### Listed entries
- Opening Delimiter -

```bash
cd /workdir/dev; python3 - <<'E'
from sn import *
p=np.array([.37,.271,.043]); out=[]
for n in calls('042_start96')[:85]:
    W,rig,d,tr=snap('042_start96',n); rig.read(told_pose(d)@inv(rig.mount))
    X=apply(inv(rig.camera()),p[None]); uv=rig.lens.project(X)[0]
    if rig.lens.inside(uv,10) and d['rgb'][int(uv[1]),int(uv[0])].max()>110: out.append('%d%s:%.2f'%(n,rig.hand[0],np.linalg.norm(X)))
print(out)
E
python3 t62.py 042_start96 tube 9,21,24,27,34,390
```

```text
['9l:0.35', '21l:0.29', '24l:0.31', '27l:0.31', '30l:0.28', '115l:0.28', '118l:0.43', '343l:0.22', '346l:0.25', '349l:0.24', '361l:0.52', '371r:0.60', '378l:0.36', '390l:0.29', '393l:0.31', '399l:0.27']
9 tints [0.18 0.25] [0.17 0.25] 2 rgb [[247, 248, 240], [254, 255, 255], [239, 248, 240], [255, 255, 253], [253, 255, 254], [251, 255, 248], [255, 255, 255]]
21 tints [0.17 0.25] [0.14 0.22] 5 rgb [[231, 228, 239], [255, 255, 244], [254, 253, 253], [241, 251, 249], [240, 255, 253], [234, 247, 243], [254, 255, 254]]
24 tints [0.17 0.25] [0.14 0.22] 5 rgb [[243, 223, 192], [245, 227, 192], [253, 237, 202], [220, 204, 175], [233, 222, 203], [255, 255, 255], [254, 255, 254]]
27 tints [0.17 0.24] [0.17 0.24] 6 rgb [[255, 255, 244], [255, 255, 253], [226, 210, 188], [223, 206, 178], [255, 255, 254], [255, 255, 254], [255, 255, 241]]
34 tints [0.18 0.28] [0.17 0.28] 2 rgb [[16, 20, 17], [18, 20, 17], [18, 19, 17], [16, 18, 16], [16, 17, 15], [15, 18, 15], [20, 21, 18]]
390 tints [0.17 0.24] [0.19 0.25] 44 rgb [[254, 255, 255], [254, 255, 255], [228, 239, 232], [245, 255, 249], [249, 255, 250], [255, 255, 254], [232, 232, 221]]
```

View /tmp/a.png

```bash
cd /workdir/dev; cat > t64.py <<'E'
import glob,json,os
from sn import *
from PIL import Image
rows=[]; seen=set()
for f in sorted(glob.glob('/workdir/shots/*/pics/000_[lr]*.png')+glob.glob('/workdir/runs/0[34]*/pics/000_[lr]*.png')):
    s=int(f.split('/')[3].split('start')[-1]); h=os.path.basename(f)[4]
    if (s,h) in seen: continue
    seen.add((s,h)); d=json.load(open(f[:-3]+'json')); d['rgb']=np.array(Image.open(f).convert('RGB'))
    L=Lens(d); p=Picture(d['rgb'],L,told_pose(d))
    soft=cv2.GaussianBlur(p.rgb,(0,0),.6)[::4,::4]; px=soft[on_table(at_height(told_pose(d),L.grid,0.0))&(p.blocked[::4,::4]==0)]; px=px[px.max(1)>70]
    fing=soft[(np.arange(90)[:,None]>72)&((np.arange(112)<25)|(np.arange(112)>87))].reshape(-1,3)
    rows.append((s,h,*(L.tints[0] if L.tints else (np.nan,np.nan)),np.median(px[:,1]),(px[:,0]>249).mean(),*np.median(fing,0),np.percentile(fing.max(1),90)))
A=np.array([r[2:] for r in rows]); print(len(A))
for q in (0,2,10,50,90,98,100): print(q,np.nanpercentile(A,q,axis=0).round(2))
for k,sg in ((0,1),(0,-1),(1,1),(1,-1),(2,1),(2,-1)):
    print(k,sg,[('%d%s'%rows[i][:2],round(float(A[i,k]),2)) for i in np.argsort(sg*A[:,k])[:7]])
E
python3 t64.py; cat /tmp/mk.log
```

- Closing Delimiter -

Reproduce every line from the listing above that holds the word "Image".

from PIL import Image
    seen.add((s,h)); d=json.load(open(f[:-3]+'json')); d['rgb']=np.array(Image.open(f).convert('RGB'))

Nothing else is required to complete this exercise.